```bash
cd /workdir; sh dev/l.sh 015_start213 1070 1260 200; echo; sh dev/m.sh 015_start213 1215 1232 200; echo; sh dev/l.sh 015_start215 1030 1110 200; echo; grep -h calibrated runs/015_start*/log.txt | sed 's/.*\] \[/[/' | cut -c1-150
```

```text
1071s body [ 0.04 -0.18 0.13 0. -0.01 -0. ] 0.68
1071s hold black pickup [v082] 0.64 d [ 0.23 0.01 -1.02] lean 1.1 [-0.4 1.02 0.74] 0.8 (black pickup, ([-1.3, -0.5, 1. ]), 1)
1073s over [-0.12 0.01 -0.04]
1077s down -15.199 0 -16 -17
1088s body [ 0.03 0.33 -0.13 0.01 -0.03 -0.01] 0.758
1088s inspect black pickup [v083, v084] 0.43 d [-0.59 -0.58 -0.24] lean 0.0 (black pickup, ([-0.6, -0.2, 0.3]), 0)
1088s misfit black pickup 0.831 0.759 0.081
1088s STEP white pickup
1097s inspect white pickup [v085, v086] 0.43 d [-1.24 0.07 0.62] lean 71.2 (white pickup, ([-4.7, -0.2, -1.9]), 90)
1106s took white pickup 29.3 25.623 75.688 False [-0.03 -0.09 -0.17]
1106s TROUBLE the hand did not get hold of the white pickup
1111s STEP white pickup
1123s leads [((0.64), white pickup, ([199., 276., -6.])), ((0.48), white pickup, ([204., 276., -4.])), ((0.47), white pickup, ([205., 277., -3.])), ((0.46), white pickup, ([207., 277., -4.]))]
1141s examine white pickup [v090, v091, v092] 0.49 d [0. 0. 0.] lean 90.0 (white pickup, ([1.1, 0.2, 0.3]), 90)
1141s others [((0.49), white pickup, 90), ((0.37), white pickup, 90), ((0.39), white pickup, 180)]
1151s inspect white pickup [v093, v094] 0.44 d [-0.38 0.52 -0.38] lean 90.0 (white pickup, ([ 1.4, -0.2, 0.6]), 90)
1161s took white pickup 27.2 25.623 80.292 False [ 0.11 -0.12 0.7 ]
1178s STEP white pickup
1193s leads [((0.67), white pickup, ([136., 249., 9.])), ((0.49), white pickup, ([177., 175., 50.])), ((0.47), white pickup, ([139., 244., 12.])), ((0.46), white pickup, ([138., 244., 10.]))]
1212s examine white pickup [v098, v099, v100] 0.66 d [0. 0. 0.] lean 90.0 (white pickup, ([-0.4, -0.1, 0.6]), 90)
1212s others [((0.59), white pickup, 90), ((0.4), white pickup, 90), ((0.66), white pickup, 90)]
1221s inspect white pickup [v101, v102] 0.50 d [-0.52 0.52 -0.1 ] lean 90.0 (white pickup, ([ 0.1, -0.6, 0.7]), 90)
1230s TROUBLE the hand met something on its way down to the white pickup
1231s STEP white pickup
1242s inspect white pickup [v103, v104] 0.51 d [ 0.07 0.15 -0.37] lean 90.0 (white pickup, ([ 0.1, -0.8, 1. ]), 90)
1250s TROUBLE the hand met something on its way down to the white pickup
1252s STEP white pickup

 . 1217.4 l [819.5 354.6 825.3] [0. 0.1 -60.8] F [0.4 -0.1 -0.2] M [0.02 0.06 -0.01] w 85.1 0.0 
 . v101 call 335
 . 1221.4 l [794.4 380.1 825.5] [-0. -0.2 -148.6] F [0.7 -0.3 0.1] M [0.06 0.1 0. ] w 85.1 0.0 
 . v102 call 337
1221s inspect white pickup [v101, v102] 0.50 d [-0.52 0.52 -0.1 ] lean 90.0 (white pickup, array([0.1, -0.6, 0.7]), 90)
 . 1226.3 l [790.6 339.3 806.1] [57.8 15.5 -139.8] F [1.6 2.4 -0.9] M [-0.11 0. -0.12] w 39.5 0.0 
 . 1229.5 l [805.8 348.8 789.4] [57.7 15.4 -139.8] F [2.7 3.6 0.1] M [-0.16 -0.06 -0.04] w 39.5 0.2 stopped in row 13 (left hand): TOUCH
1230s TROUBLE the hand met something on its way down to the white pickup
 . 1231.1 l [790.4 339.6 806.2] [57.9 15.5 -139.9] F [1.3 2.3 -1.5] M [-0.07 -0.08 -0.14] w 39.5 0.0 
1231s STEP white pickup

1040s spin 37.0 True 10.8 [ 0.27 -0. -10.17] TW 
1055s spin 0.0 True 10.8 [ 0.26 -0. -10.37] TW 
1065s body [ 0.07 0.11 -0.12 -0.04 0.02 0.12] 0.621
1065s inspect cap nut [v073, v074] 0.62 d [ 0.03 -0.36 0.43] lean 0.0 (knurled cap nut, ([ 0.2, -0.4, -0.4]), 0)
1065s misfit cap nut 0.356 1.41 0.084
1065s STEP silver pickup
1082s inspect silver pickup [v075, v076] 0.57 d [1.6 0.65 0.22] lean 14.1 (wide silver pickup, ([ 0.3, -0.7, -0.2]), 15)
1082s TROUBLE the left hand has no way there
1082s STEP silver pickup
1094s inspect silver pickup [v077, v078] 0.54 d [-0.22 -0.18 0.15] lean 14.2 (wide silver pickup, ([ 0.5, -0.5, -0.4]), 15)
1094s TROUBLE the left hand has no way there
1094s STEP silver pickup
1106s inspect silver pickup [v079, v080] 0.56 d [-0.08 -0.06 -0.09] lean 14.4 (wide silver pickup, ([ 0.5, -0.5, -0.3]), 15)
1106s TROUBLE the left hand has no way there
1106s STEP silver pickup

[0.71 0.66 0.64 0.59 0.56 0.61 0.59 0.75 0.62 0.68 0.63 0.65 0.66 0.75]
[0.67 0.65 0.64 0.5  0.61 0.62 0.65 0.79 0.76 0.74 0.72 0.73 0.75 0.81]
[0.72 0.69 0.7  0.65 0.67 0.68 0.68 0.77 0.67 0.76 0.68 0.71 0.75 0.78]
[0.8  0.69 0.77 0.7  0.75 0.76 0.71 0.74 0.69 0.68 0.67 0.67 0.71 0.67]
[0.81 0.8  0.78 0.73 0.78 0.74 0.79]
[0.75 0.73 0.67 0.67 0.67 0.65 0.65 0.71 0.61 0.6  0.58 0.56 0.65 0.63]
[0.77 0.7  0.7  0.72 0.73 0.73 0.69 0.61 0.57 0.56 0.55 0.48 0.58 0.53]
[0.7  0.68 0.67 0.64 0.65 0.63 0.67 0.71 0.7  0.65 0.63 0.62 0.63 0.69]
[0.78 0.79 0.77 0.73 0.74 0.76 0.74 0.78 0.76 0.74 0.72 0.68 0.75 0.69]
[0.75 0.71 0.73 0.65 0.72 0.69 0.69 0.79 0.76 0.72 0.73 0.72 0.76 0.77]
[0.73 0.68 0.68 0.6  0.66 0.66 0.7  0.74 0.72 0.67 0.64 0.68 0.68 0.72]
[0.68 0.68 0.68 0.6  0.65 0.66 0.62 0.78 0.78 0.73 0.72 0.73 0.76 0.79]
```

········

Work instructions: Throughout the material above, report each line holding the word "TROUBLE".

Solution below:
1106s TROUBLE the hand did not get hold of the white pickup
1230s TROUBLE the hand met something on its way down to the white pickup
1250s TROUBLE the hand met something on its way down to the white pickup
1230s TROUBLE the hand met something on its way down to the white pickup
1082s TROUBLE the left hand has no way there
1094s TROUBLE the left hand has no way there
1106s TROUBLE the left hand has no way there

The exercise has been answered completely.